Stephanie Geiger, jeudi, 13. juin 2024

Nicole Niquille a été la première Suissesse à devenir guide de montagne, puis à s’attaquer aux plus hautes montagnes du monde. Mais depuis un accident survenu il y a exactement 30 ans, elle se déplace en chaise roulante. Dans notre interview, elle parle de l’alpinisme moderne à très haute altitude, de la restriction des libertés en montagne et du quotidien – et aussi pourquoi le Breithorn est aujourd’hui plus beau qu’autrefois.

Stephanie Geiger : Nicole Niquille, cela fait longtemps que nous n'avons plus de nouvelles de vous. Comment allez-vous? 

Nicole Niquille : Je vais très bien, merci. Ma vie ne s’est pas arrêtée le jour qui m’a cloué en chaise roulante. Elle a seulement pris une autre orientation. Ma vie n’est pas celle dont je rêvais adolescente : une vie dans la montagne, cheveux au vent et partagée avec des compagnons de cordée. J’ai quand même eu le privilège de vivre cette vie-là pendant une décennie ! Mais maintenant, je ne changerais ma vie actuelle contre celle de personne ! C’est ma vie, je l’aime comme elle est, avec ses obstacles.
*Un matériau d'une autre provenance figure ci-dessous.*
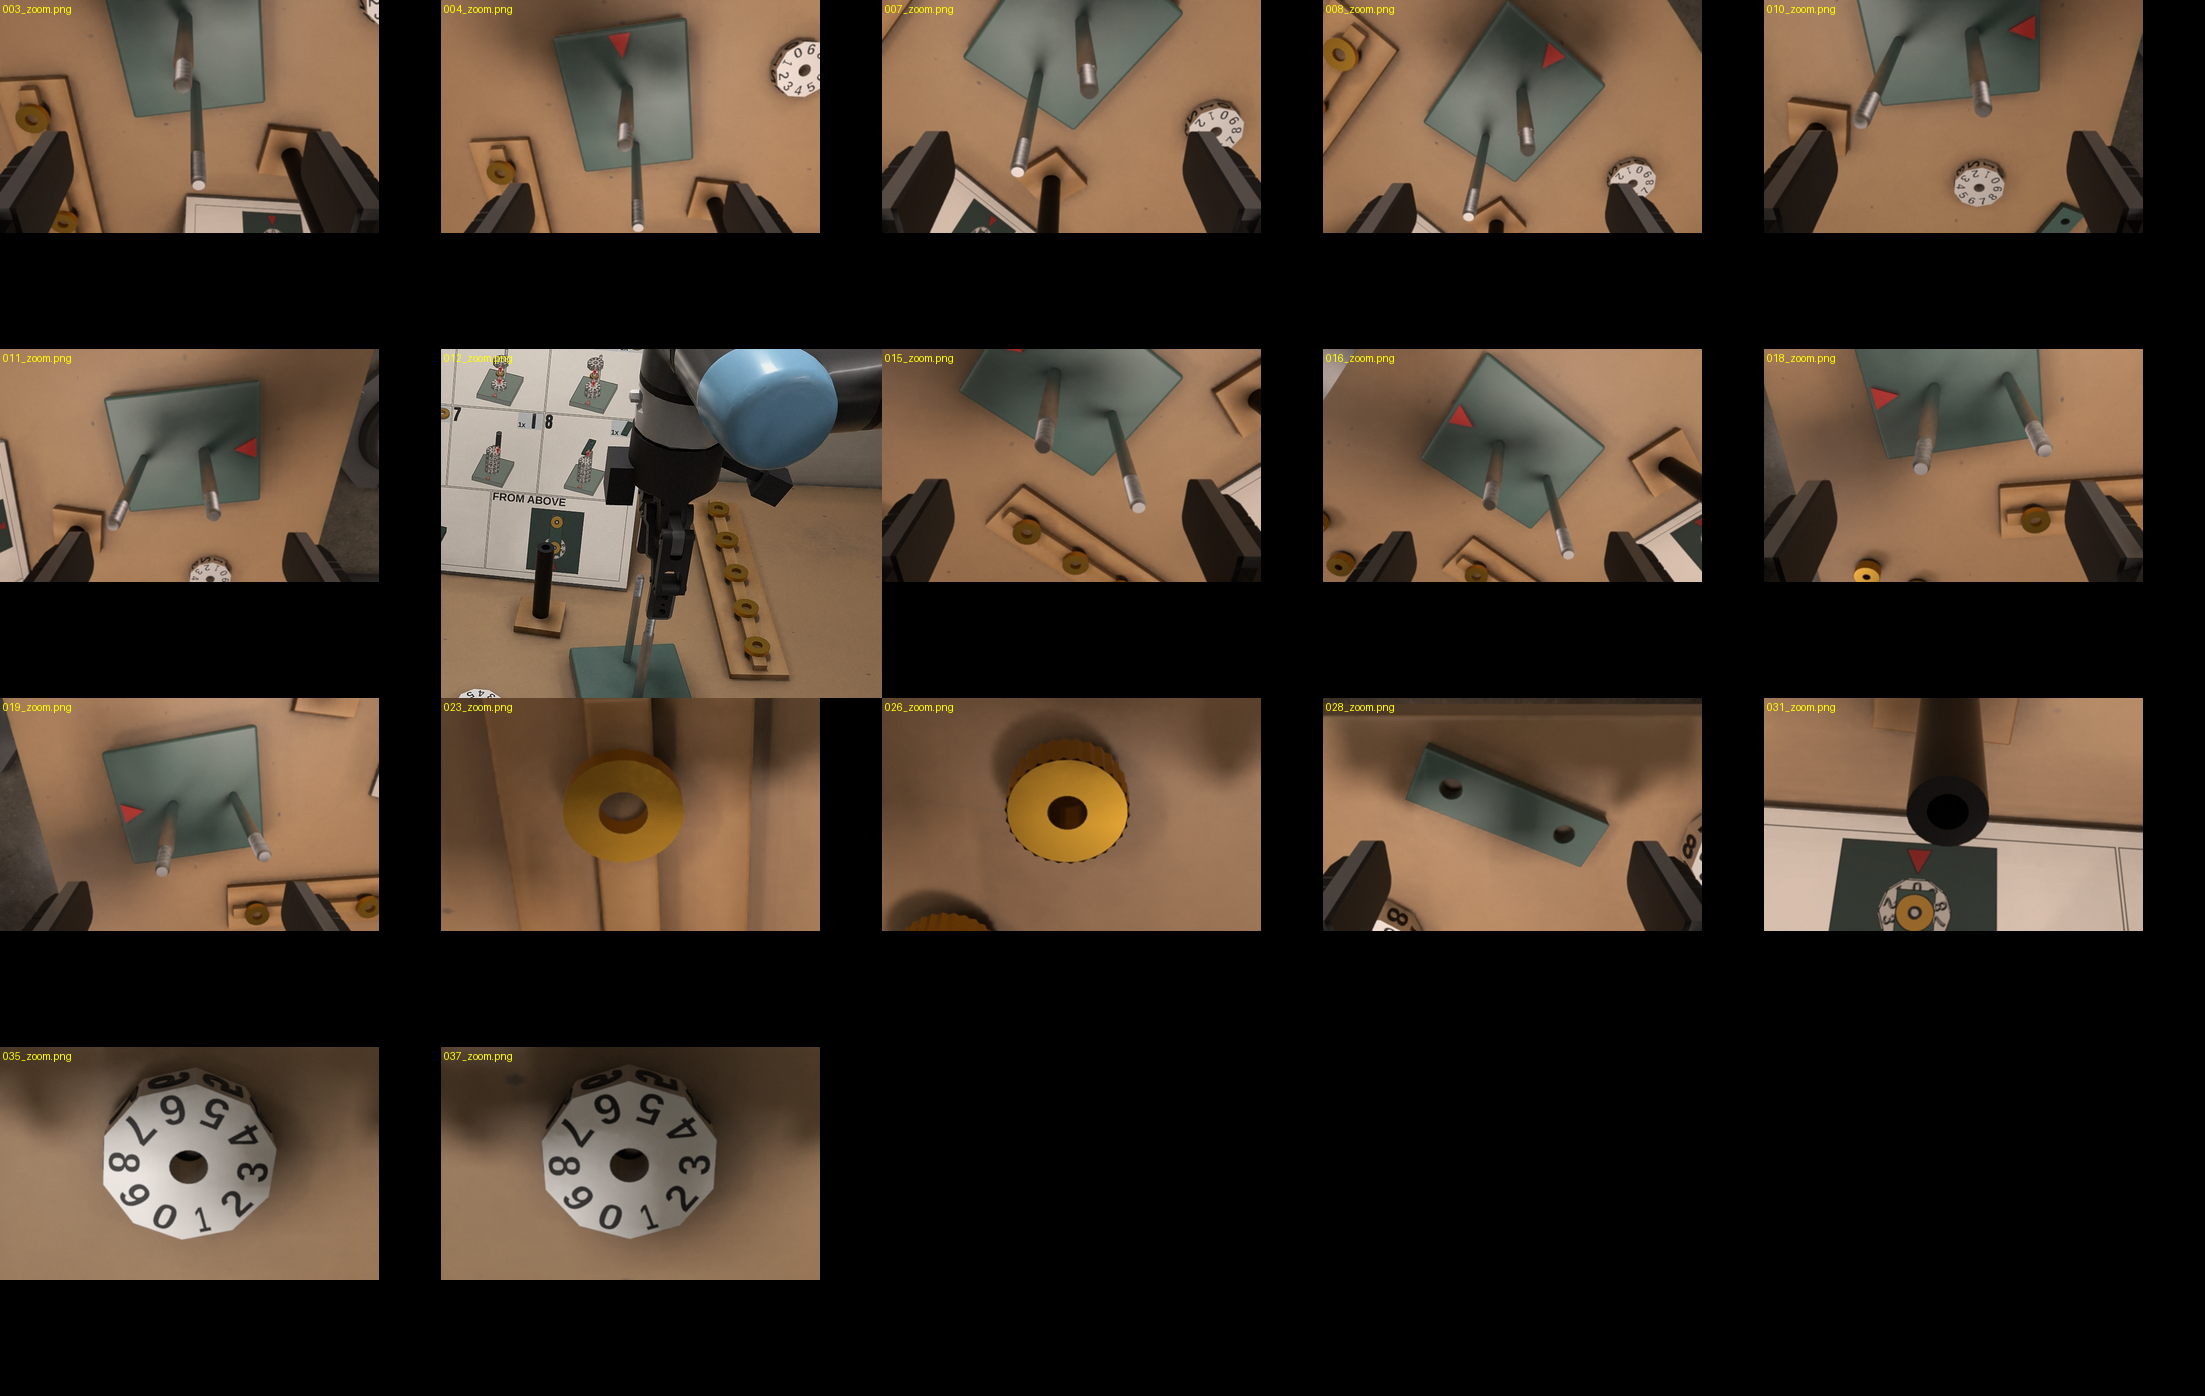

Depuis l’accident en mai 1994, presque 30 ans ont passé. Sur une échelle de 0 à 10, quelle doit être notre force pour pouvoir vivre la vie de Nicole Niquille ?

Dix. C’est clair.

Je pense qu’on pourrait même étendre l’échelle et dire onze. Vous étiez une pionnière : en 1986, vous étiez la première Suissesse à obtenir le brevet de guide de montagne. Vous avez été la première femme à atteindre des altitudes de plus de 8000 mètres sans oxygène. C’était au K2. Établir des records, être la première… c’était important pour vous ?

Non, ça n’a jamais été un but en soi et ça ne l’est toujours pas. Lorsque je suis devenue guide de montagne, je ne savais pas que j’étais la première Suissesse. À l’époque, il y avait déjà Renata Rossi qui était guide de montagne et qui vivait en Suisse. Ensuite, c’est parce que je voulais faire le K2 sans oxygène que je suis devenue la première femme à se balader sans oxygène au-dessus de 8000 mètres. Je vis avec ces records, je ne les ai pas recherchés. Mais décrocher ces records m’a tout de même montré que je devais être plutôt douée.

A gauche: Nicole Niquille au Gasherbrum, 1991. A droite : Seule parmi les hommes : Niquille était une pionnière de l'alpinisme féminin en haute altitude (© Ephraim Bieri).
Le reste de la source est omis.